> with(DEtools):
(this package must be open in order for Maple to understand the other
commands)
Example 1.1.2
> ode := diff(x(t),t) = k*x(t)*(1-x(t));
> dsolve(ode, x(t));
Example 1.1.3
> ode := m*diff(v(t),t) = m*g - b*v(t)^2;
> ics := v(0)=0;
> dsolve({ode,ics}, v(t));
Note: tanh x = sinh x / cosh x =
(1 – exp(–2x)) / (1 + exp(–2x)) ,
so that the answer above is consistent with the solution in the lecture
notes.
Example 1.2.4 (water filling a leaking cylindrical tank)
First, the roles of height and time are reversed, so that h is the
independent variable
and an explicit solution is found for time as a function of height.
The inverse hyperbolic tangent, arctanh(x), is also
(1/2) ln ((1+x)/(1–x)).
One can show that the solution below is equivalent to the solution in
the lecture notes.
> ode := A / diff(t(h),h) = Q - a*sqrt(2*g*h);
However, Maple struggles to find an explicit solution for height as a
function of time:
> ics := t(h0) = 0;
> dsolve({ode,ics}, t(h));
> ode := A * diff(h(t),t) = Q - a*sqrt(2*g*h(t));
> ics := h(0) = h0;
> dsolve({ode,ics}, h(t));
Example 1.3.1
> restart:
> ode := diff(y(x),x) + 2*y(x) = 6*exp(x);
> dsolve(ode, y(x));
Example 1.3.3
> ode := diff(y(x),x) - y(x) = sinh(x);
> dsolve(ode, y(x));
Example 1.3.4 - (linear only for x as a function of y )
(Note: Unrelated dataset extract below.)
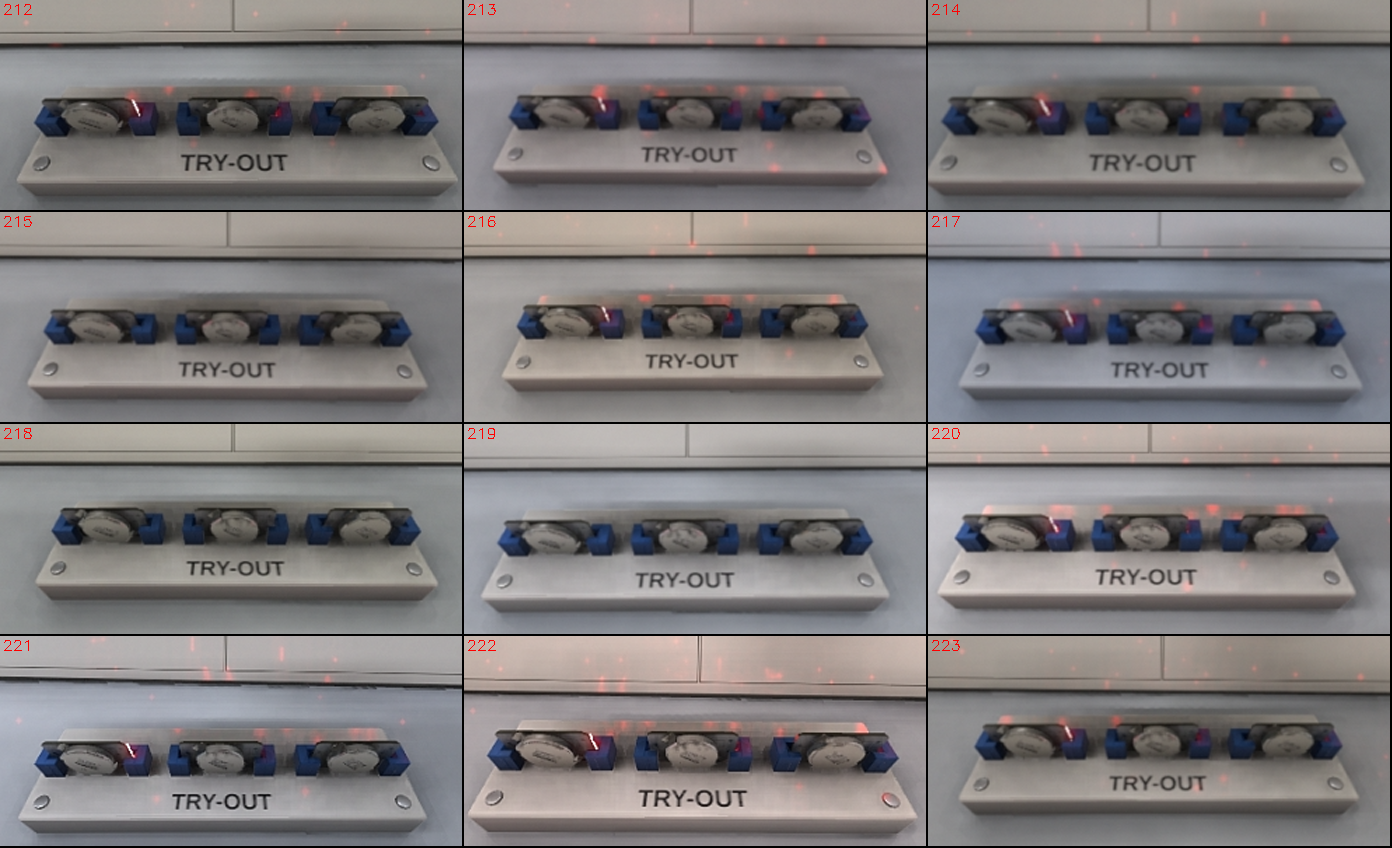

> ode := (1 - 2*x*exp(2*y(x)))*diff(y(x),x) = exp(2*y(x));
> dsolve(ode, y(x));
> ode := (1 - 2*x(y)*exp(2*y))/diff(x(y),y) = exp(2*y);
> dsolve(ode, x(y));
Example 1.4.2 - reduction of order
> ode := diff(y(x),x,x) = (diff(y(x),x))^2;
> dsolve(ode, y(x));
Example 1.4.3 - reduction of order
> ode := diff(y(x),x,x) = 2*y(x)*diff(y(x),x);
> dsolve(ode, y(x));
Maple misses the singular solution, when _C1 = 0.